Юный добрался до спуска перед Вольноаульским мостом. Здесь он с удовольствием отпустил педали и дал ногам отдохнуть. Он, как в детстве, положил их на руль и покатился вниз. Это была опасная езда, но раньше он сто раз проделывал этот трюк, неужели сейчас с ним должно что-то случиться? Ничего не случилось, он нормально скатился вниз. Вниз у него все получалось. Только глаза слезились от встречного ветра. Скоро он добрался до единственной дороги, которая вела в Дубки. Еще немного и будет поворот в лечебницу. Все шло хорошо, только солнце припекало макушку и слепило глаза. Юный свернул в поворот, который вел к массивным железным воротам. Сейчас они были открыты. Скоро Юный увидит своего приятеля. Он представил себе этот момент и улыбнулся. В тот же миг что-то сильно ударило его по голове, Юный почувствовал, что падает и вслед за этим потерял сознание…
Он очнулся через несколько секунд, лежа на асфальте. Рядом валялся велосипед. Юный медленно поднялся, ощупывая себя со всех сторон. Странно, на нем не было даже царапины. Что это было? Ведь что-то ударило его по голове? Он ощупал голову. Все в порядке, никаких шишек, ничего не болит. Юный огляделся и увидел в трех шагах от себя какой-то предмет оранжевого цвета. Подошел и взял его в руки. Это был обычный апельсин, крепкий и пахучий. Вот что его ударило! Но откуда он здесь взялся? Это же не Африка! Вокруг не было никаких апельсиновых деревьев. Но, самое главное, некому было и кинуть этот самый апельсин. Вокруг ни души! Тогда откуда он здесь взялся? Неужели с неба свалился? Юный задрал голову вверх. Небо чистое, ни облачка. Странно… Юный подкинул несколько раз этот апельсин в руке. Он даже обрадовался, что придет к Рыбису не с пустыми руками. Потом подошел к велосипеду, поставил его на колеса.

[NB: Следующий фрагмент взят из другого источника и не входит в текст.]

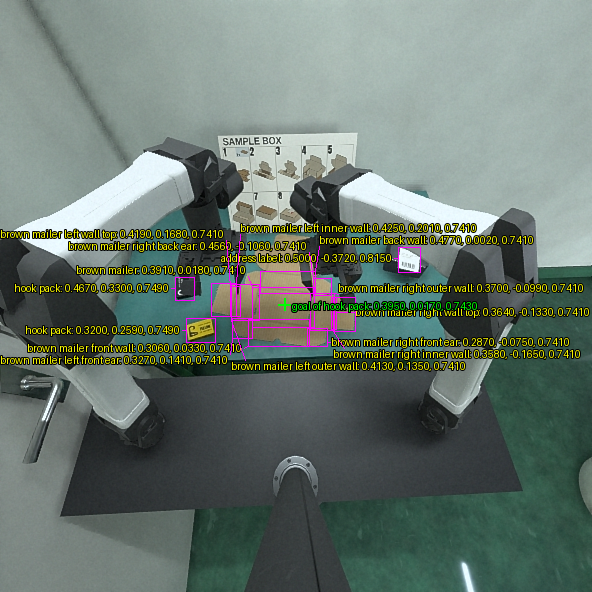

– Первый раз вижу, что человек падает с велосипеда и не получает при этом ни царапины! – высказал он вслух. Затем, не спеша, влез на седло и медленно покатил дальше.
***
Он ожидал, что его не пустят и уже нахохлился, чтобы поругаться с пожилой медсестрой, но та почему-то не стала возражать и даже проводила на второй этаж, прямо к палате Рыбиса. Юный тихонько открыл дверь и вошел.
Рыбис лежал в палате один, в старй пижаме, безучастно уставившись в потолок. При появлении друга бесцветная физиономия его немного расцвела.
– Юный! Как хорошо, что ты пришел! – и голос его звучал уныло, не то что раньше.
– Аааа! Вот ты где зашхерился! А я тебя нашел! Ты чо, внатуре, заболел?
– Хуже, Юный, хуже. Я… я умираю.
– Чо ты гонишь! – вскричал Юный. – Колес, наверное, наглотался, а теперь пургу всякую метешь!
– Нет, – вяло возразил Рыбис.
– Чо нет? Я знаю, тут паркопан выдают и седуксен. Это же колеса, от них крыша едет. Ты чо, паркопана наглотался?
– Ничего я не наглотался. Мне и глотать вообще трудно. Я и хавать ничего не могу. Видишь, какой худой стал. Что ни поем, все обратно идет.
– Да ладно, это пройдет, – успокаивал его Юный, – Помнишь, когда я водкой траванулся, тоже две недели хавать не мог. Это потому что водка левая была.
– Дело не в водке, Юный. Позавчера тут один хирург приходил… осматривал меня. И там стучал и здесь стучал, и двумя пальцами меня в живот ширял, а потом еще и в рот заглядывал.
– Ну и чо?
– А потом диагноз на двух листах написал. Моя биография короче, чем мой диагноз.
– И чо он сказал?
– В том-то и дело, что ничего не сказал. А я знаю.
– Чо ты знаешь?
– Я уже тебе сказал.
– Опять ты гонишь! Чо за дела? Я сюда зачем пришел? Мне там скучно одному на углу, понимаешь? А ты тут лежишь и моросишь… Ты, а может, я за бутылкой сгоняю? Я резко найду, я ж на велосипеде! Мне Пала дал.